Her family say she is in good health for someone of 99.
One of Harold Wilson’s well-known foibles, when he was Prime Minister, was to take his holidays on the Scilly Isles rather than at any of the world’s more luxurious holiday spots. His widow still owns their little house on Scilly, and took a holiday there only last year.
On 12 January, she will celebrate her 100th birthday. But curiously, there is another elderly lady still around who saw 10 Downing Street and Chequers from the inside, even before Mary Wilson first set foot there. She is Clarissa Eden, Winston Churchill’s niece and the widow of his successor, Sir Anthony Eden.
Lady Eden, who is 95, was moving in high-ranking Conservative circles almost from birth, but nothing in Mary Wilson’s childhood suggested a life destined to be out of the ordinary.
Her father, the Rev Daniel Baldwin, was a Congregationalist minister in Diss, Norfolk, who insisted that his children observe Sundays by attending church twice and reading no novels.
Mary missed out on university, and was working as a shorthand typist in a soap factory on the Wirral in 1934 when she met Harold Wilson, just before he went up to Oxford University.
When they married, on New Year’s Day 1940, she had every reason to expect a quiet, secure future as the wife of a precocious Oxford don. But in 1945 he was swept into Parliament in a seat not held by Labour since 1929. In 1947, aged 31, he was a Cabinet minister. By 1964, he was Prime Minister.
Mary Wilson could never bring herself to think of 10 Downing Street as home.
When her husband resumed the premiership after the February 1974 election, she persuaded him to not move back there. She must have been hurt by the rumours about Wilson’s mercurial relationship with his strong-willed political secretary, Marcia Williams (later Lady Falkender).

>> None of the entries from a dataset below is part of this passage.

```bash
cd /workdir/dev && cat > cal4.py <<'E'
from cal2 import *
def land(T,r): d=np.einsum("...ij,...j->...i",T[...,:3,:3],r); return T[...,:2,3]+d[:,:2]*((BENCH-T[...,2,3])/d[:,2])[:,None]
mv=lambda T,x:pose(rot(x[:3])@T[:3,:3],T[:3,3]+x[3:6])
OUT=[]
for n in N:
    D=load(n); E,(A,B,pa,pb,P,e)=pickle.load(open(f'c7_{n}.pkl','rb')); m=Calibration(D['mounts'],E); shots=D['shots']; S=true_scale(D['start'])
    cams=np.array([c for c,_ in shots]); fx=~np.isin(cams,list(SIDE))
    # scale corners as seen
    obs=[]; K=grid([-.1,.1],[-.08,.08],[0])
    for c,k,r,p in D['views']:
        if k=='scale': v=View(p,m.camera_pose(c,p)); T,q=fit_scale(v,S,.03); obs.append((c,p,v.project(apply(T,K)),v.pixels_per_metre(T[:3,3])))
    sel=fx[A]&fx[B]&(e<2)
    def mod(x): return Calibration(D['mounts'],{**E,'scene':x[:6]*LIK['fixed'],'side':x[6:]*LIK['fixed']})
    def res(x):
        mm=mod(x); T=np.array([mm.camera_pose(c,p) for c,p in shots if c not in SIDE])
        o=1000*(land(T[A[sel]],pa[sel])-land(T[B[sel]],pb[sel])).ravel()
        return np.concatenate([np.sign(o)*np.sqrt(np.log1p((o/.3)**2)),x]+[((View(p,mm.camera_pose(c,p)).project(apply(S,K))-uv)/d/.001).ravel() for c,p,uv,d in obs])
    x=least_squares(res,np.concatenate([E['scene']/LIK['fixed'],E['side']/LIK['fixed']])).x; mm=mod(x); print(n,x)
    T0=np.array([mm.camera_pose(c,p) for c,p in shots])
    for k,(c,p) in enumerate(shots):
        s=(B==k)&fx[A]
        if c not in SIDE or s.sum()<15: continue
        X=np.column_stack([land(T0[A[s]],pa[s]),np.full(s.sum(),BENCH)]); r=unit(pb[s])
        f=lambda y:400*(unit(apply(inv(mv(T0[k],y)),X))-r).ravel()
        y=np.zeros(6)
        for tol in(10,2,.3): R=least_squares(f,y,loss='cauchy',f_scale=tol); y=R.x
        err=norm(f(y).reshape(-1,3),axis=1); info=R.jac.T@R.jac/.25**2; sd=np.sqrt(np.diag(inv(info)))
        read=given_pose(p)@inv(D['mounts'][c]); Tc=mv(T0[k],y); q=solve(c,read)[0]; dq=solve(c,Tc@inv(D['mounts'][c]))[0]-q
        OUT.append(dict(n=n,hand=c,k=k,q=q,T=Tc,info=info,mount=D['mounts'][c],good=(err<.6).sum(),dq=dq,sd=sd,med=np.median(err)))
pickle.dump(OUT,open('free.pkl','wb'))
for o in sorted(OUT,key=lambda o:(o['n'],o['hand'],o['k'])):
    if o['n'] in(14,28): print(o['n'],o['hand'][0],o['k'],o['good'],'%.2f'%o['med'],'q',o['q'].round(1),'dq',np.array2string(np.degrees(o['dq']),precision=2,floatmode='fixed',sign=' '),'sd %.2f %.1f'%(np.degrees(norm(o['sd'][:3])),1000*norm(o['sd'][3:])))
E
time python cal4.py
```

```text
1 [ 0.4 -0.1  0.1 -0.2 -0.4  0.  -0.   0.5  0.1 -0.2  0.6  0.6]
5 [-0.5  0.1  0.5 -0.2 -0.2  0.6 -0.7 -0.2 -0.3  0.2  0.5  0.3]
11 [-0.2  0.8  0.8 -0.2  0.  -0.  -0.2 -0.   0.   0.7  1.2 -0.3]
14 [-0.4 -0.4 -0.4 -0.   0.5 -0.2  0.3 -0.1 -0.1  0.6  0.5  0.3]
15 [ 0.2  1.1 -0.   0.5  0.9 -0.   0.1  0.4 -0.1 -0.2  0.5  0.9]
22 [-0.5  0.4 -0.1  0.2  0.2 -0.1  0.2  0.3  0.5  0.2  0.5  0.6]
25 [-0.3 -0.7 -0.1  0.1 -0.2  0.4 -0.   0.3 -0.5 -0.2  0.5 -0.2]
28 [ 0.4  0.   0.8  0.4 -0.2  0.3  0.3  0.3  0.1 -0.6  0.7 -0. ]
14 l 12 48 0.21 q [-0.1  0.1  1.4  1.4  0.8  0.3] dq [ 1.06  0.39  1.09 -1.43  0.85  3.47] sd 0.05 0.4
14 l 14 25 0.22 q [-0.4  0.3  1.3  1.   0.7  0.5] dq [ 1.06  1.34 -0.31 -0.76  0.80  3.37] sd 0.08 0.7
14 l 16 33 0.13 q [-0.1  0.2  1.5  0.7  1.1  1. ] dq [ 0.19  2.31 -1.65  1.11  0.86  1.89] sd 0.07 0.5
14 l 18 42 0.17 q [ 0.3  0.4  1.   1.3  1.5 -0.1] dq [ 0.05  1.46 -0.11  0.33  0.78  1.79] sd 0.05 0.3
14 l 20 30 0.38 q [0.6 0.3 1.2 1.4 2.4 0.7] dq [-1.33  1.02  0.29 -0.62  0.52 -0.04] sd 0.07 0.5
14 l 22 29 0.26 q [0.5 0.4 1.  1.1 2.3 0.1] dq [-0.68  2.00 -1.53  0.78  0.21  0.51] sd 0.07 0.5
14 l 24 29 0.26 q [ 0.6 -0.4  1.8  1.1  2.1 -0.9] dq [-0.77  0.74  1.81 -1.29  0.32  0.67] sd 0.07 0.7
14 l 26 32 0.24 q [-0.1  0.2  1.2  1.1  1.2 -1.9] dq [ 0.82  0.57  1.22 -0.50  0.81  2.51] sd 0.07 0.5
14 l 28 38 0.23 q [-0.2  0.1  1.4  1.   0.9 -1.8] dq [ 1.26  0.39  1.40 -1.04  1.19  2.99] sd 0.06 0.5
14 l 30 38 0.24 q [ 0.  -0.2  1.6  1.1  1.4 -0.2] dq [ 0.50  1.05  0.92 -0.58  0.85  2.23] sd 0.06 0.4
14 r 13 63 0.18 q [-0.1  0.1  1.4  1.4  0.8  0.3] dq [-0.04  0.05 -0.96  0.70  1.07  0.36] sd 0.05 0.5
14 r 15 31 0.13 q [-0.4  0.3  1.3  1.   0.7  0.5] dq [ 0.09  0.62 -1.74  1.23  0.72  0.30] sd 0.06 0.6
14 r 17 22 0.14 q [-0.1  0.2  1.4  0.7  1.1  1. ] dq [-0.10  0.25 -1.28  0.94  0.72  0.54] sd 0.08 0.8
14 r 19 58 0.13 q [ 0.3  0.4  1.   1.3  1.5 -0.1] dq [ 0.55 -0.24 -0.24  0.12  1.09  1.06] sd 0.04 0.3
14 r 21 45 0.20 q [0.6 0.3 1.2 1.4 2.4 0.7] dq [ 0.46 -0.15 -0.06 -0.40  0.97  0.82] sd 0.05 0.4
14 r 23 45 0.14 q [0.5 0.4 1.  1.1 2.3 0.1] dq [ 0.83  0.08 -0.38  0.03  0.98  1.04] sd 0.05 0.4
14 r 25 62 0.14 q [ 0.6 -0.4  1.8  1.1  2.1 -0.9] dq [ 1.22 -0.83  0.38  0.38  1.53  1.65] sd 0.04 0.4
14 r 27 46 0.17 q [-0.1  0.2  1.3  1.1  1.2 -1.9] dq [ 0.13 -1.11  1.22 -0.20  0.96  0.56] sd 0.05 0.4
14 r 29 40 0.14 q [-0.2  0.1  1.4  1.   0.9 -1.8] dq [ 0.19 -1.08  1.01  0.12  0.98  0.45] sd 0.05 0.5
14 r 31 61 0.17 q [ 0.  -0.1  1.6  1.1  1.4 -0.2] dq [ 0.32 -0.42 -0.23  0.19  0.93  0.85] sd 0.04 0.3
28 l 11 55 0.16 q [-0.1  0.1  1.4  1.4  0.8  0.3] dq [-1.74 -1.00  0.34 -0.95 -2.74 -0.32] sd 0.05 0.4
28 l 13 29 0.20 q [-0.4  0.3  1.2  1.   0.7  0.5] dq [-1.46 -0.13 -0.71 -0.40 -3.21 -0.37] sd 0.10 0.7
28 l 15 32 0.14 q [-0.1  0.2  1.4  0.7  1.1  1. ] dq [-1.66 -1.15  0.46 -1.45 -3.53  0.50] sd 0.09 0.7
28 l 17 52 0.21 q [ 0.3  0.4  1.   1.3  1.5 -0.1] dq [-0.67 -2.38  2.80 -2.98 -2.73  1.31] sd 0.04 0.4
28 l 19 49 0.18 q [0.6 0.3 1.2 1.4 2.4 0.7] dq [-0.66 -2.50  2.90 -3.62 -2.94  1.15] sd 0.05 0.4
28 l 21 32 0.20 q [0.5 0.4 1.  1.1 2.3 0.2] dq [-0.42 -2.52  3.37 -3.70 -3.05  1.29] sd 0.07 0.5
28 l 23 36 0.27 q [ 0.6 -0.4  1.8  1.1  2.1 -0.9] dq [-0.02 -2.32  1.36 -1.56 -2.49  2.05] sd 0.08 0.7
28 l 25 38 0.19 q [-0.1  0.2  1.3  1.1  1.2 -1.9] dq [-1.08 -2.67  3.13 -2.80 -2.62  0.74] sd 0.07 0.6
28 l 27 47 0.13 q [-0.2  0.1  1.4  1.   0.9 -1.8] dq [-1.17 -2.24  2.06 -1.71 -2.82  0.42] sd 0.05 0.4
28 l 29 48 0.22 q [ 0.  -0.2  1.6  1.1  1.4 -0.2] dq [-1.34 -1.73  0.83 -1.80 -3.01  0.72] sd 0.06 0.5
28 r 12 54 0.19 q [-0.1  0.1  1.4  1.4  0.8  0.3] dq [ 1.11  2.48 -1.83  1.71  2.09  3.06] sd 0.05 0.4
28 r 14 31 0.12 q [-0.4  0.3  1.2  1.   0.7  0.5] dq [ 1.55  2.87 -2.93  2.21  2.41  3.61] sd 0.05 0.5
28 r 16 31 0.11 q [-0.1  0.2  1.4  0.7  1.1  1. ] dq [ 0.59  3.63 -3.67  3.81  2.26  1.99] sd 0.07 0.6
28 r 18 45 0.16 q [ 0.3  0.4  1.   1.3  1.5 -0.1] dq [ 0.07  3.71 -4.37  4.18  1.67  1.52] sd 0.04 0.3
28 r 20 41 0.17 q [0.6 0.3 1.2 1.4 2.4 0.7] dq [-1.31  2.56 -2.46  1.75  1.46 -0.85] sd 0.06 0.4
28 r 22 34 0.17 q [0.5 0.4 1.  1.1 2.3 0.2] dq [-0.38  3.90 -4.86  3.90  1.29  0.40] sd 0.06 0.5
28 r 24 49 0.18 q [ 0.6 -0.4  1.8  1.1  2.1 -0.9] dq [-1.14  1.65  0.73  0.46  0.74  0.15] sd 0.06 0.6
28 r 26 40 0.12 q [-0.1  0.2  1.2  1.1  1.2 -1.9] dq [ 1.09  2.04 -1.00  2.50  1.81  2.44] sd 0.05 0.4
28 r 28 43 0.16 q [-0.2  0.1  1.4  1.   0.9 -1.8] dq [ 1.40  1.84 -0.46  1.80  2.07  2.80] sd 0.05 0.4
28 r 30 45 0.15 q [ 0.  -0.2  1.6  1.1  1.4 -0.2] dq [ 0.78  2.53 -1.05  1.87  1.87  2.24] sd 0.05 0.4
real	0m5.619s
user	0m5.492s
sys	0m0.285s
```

The rumours resurfaced in 2003, when Wilson’s former press secretary, Joe Haines, published a book giving an exact date on which he alleged the relationship had gone beyond the purely professional. The journalist Francis Wheen turned this whirlwind story into a BBC4 drama in 2006. That play had two unforeseen effects. Lady Falkender sued and the BBC settled out of court for £75,000 damages, and Lady Wilson, then 91, gave a rare newspaper interview to her husband’s old colleague, Roy Hattersley.
She cannot be said to have given her side of the story, because it would have been out of character for her to talk about anything so personal. But Hattersley reported that Lady Falkender and Lady Wilson were fast friends who lunched together every Wednesday at the House of Lords. That was in 2007. Lady Wilson no longer visits the Lords.
The other great distressing experience of her life came after her husband’s resignation in 1976, when she had to witness his brilliant mind going to pieces under the influence of Alzheimer’s disease. She marked his funeral on Scilly by writing a 10-line poem (see left).
A spell in No 10 is no guarantee of a healthy old age. Many of its occupants have died early or unhappy. None has yet lived to be 100. This week, the much underestimated Mary Wilson will be the first.
Mary Wilson’s poem on Harold’s death
My love you have stumbled slowly
On the quiet way to death
And you lie where the wind blows strongly
With a salty spray on its breath.
For this men of the island bore you
Down paths where the branches meet
And the only sounds were the crunching grind
Of the gravel beneath their feet
And the sighing slide of the ebbing tide
On the beach where the breakers meet.